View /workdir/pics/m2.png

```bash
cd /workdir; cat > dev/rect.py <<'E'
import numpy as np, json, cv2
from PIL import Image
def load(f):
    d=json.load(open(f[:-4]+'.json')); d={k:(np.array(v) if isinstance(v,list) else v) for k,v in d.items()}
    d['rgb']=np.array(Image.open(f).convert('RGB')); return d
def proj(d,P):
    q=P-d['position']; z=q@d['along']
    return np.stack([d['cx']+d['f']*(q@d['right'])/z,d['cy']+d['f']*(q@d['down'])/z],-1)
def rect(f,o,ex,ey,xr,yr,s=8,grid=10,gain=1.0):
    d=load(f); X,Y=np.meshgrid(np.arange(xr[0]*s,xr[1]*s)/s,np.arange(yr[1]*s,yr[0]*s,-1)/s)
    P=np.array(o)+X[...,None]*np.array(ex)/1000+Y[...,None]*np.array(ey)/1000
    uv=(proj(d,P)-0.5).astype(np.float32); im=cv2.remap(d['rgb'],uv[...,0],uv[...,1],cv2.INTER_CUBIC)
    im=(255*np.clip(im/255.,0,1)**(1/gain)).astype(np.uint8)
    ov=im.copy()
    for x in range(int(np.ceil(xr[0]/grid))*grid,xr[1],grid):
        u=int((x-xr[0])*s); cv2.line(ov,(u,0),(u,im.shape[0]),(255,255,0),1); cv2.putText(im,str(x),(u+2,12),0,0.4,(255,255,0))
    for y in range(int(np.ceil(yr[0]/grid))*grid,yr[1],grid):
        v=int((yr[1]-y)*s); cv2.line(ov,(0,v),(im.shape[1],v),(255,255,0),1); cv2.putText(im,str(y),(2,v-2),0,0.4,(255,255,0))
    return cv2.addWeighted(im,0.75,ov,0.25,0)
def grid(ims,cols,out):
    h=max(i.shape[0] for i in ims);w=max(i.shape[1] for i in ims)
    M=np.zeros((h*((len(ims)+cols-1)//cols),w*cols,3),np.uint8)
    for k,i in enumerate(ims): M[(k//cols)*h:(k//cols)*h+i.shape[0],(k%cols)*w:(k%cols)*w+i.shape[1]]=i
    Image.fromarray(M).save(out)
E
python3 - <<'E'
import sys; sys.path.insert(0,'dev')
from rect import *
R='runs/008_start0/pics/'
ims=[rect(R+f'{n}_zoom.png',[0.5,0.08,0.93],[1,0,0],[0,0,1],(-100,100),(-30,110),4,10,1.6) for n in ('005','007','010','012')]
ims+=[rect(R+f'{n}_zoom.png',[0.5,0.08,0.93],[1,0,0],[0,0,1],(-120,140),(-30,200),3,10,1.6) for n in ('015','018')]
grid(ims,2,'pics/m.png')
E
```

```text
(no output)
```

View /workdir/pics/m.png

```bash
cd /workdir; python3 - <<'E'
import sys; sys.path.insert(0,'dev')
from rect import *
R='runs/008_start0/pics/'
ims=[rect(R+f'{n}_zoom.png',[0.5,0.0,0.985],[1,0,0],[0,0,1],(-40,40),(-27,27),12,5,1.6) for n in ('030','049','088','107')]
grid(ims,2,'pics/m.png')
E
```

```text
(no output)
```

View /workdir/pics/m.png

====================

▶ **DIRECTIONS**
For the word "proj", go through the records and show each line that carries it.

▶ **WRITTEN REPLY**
def proj(d,P):
    uv=(proj(d,P)-0.5).astype(np.float32); im=cv2.remap(d['rgb'],uv[...,0],uv[...,1],cv2.INTER_CUBIC)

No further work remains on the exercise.